If a property is tunable, you can change its value at any time.

For more information on changing property values, see System Design in MATLAB Using System Objects.

Modulation order, specified as a power-of-two scalar. The modulation order, M = 2k specifies the number of points in the signal constellation, where k is a positive integer indicating the number of bits per symbol.

Data Types: `double`

Option to input data as bits, specified as a logical `0` (`false`) or `1` (`true`).

• When you set this property to `false`, the input must be a column vector of odd integer values in the range [–(`ModulationOrder` – 1), (`ModulationOrder` – 1)].

• When you set this property to `true`, the input must be a column vector of k-length bit words, where k = log2(`ModulationOrder`). For more information, see Symbol Sets.

Data Types: `logical`

Symbol mapping of constellation bits, specified as `'Binary'` or `'Gray'`. For more information, see Symbol Sets.

• Set this property to `'Binary'` to map symbols using natural binary-coded ordering.

• Set this property to `'Gray'` to map symbols using Gray-coded ordering.

#### Dependencies

To enable this property, set the `BitInput` property to `true`.

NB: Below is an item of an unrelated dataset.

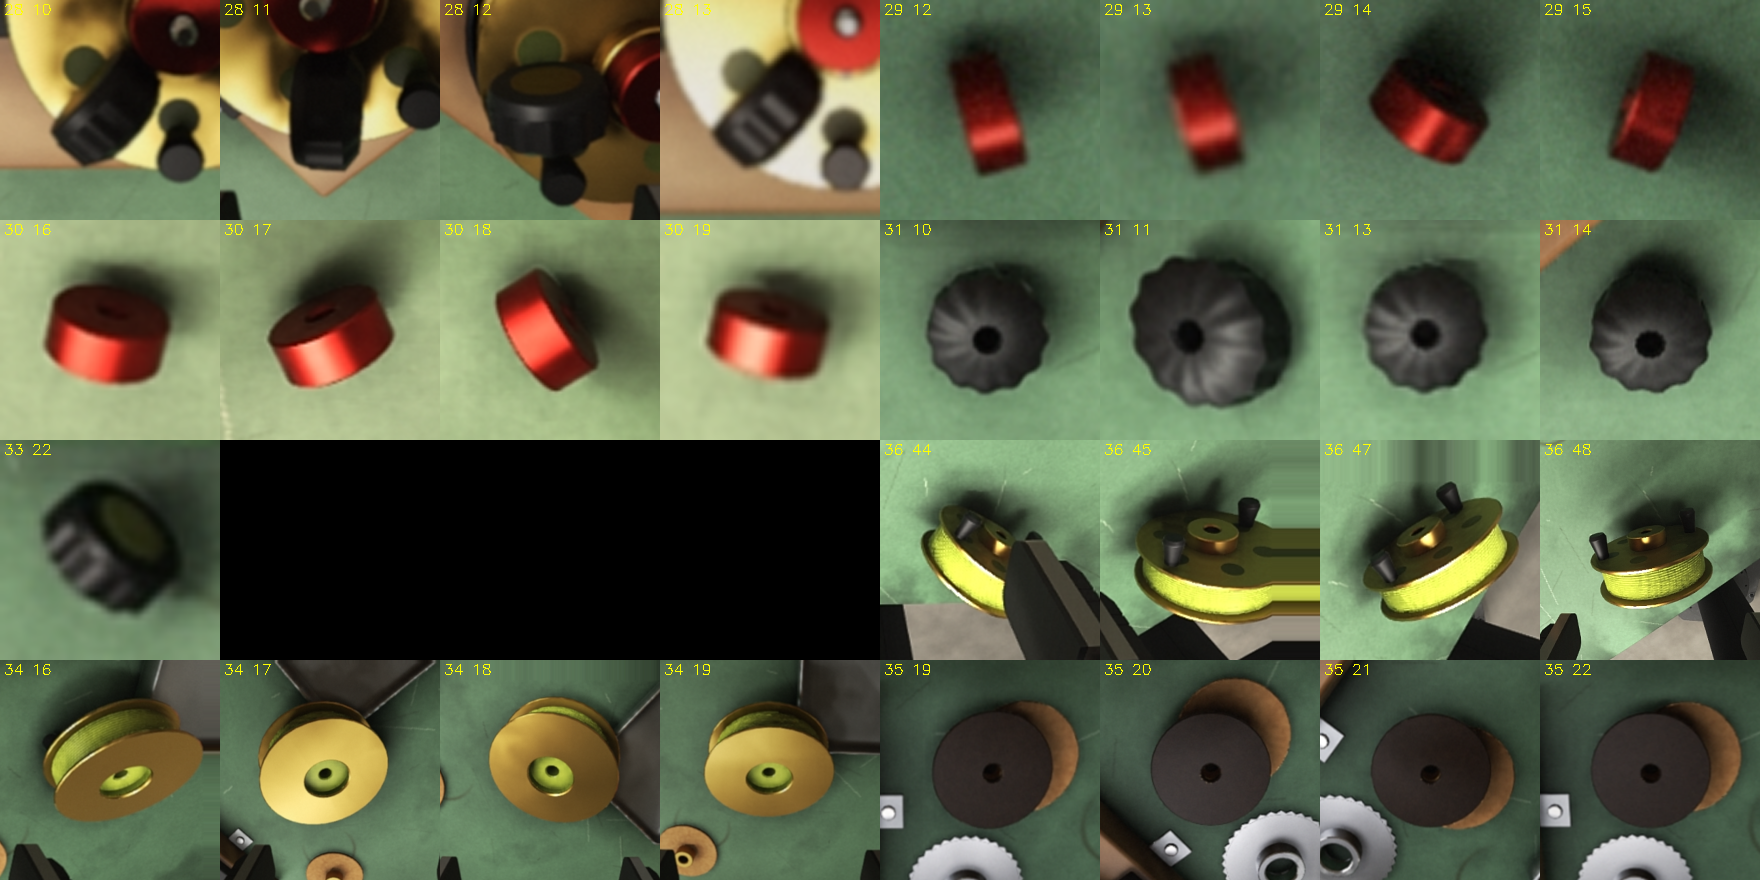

Modulation index, specified as a nonnegative scalar or column vector. For more information, see CPM Method.

Data Types: `double`

Type of frequency pulse shaping used by the modulator to smooth the phase transitions of the modulated signal, specified as `'Rectangular'`, `'Raised Cosine'`, `'Spectral Raised Cosine'`, `'Gaussian'`, or `'Tamed FM'`. For more information, see Pulse Shape Filtering.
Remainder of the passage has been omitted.